YOU READ IT HERE FIRST: Whether a Ridgewood physician found with explosive chemicals and firearms in his basement apartment nearly two years ago is mentally fit to stand trial remained an open question today after a state psychiatrist failed to show up for a final competency hearing in Hackensack.

Photo Credit: Mary K. Miraglia, CLIFFVIEW PILOT Courthouse Reporter

Both the judge and attorneys for both sides waited 4½ hours before Richard Rivera was returned to the Bergen County Jail from a holding cell in the courthouse.

The hearing will be rescheduled once the judge can get a commitment from the psychiatrist for a new date.

Rivera’s legal representation also has to be decided.

He has insisted on defending himself, but Presiding Superior Court Judge Liliana DeAvila-Silebi said she still hasn’t determined whether she will allow Rivera to go solo or require him to work in tandem with Public Defender Ian Silvera.

The prosecution of the 62-year-old Rivera following a November 2012 raid was temporarily delayed while the psychiatrist at the Anne Klein Forensic Center in West Trenton evaluated him for mental illness.

He returned to court in August for the first time in several months, when Assistant Bergen County Prosecutor Martin Delaney asked Superior Court Judge Edward Jerejian to have the psychiatrist testify.

“Whatever political beliefs he may have had, and whatever motives he may have had, have nothing to do with mental illness,” Delaney said at the time, reading from the forensic psychiatrist’s report.

“I have no reason to dispute this,” he said, “but neither have I seen all the documents she relied on in making her opinion.

“I want her to come in with all the documents, in person, for a competency hearing, for final determination — that he is indeed competent to proceed and was sane at the time of the alleged offense,” he told the judge.

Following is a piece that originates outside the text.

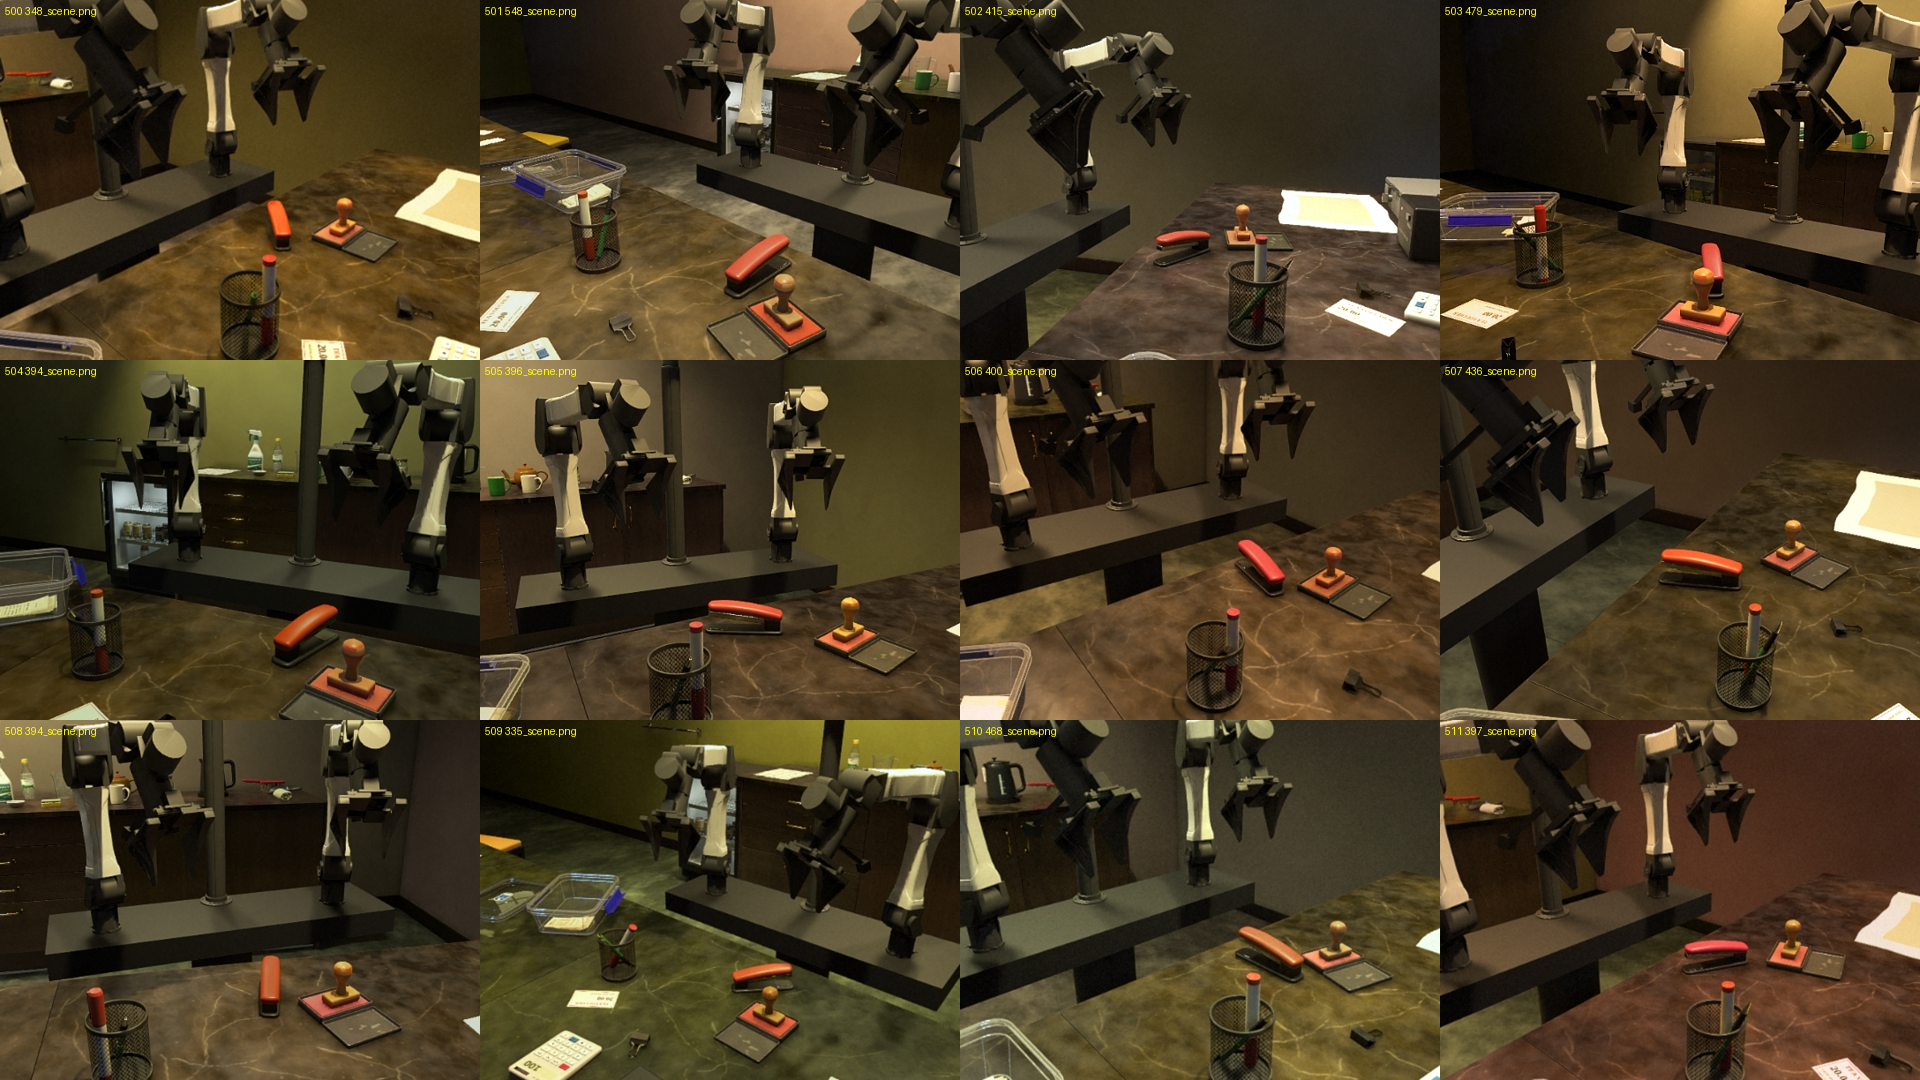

Rivera — who previously spent time in a mental institution, according to an indictment — remained held on $1 million bail in the Bergen County Jail.

As CLIFFVIEW PILOT first reported exclusively, authorities feared domestic terrorism after Rivera confided to someone that he was concerned what effect a power outage from Hurricane Sandy would have on explosive chemicals he’d allegedly been refrigerating.

Those concerns drew various members of the FBI, the Bergen County Prosecutor’s Office, the Bergen County Police Bomb Squad and Hazardous Materials Team, Ridgewood police and the Bergen County Sheriff’s Bureau of Criminal Identification to the Union Street two-family home, where Rivera lived in a converted basement.

They reported finding:

  • a basement freezer containing 2.5 liters of nitric acid, which can be used to create explosive devices;
  • attic containers that included hydrogen peroxide, glycerin, sulfuric acid, calcium hypochlorite, and potassium perchlorate, which can also be used to create bombs;
  • 10 pounds of thermite, and 10 thermite lighters, which can be used to detonate bombs;
  • several weapons, including two Cobray M11 assault pistols and a .40-caliber handgun, which weren’t registered and he wasn’t allowed to have;
  • a Hellfire trigger mechanism that can allow a firearm to fire at an extremely high rate;
  • several high-capacity magazines; a stun gun;
  • assorted boxes of ammunition.

State authorities said the search also turned up folders marked “Revolution” and “Anarchism,” which they said included instructions for creating homemade explosives, a military improvised munitions manual and documents on how to convert firearms into fully-automatic machine guns.

Although he didn’t maintain a medical office here, Rivera was licensed to practice in New York and New Jersey, they said.

He also occasionally lived and worked out of his 2007 Nissan Xterra, from which he provided medical examinations on Long Island, Ridgewood police said at the time. The car contained bottles of medication, medical equipment, and prescription pads bearing Rivera’s name and New York license number, they said.

Also seized were various other chemicals, weapons and other items — including Mace, a wig, and fake sideburns.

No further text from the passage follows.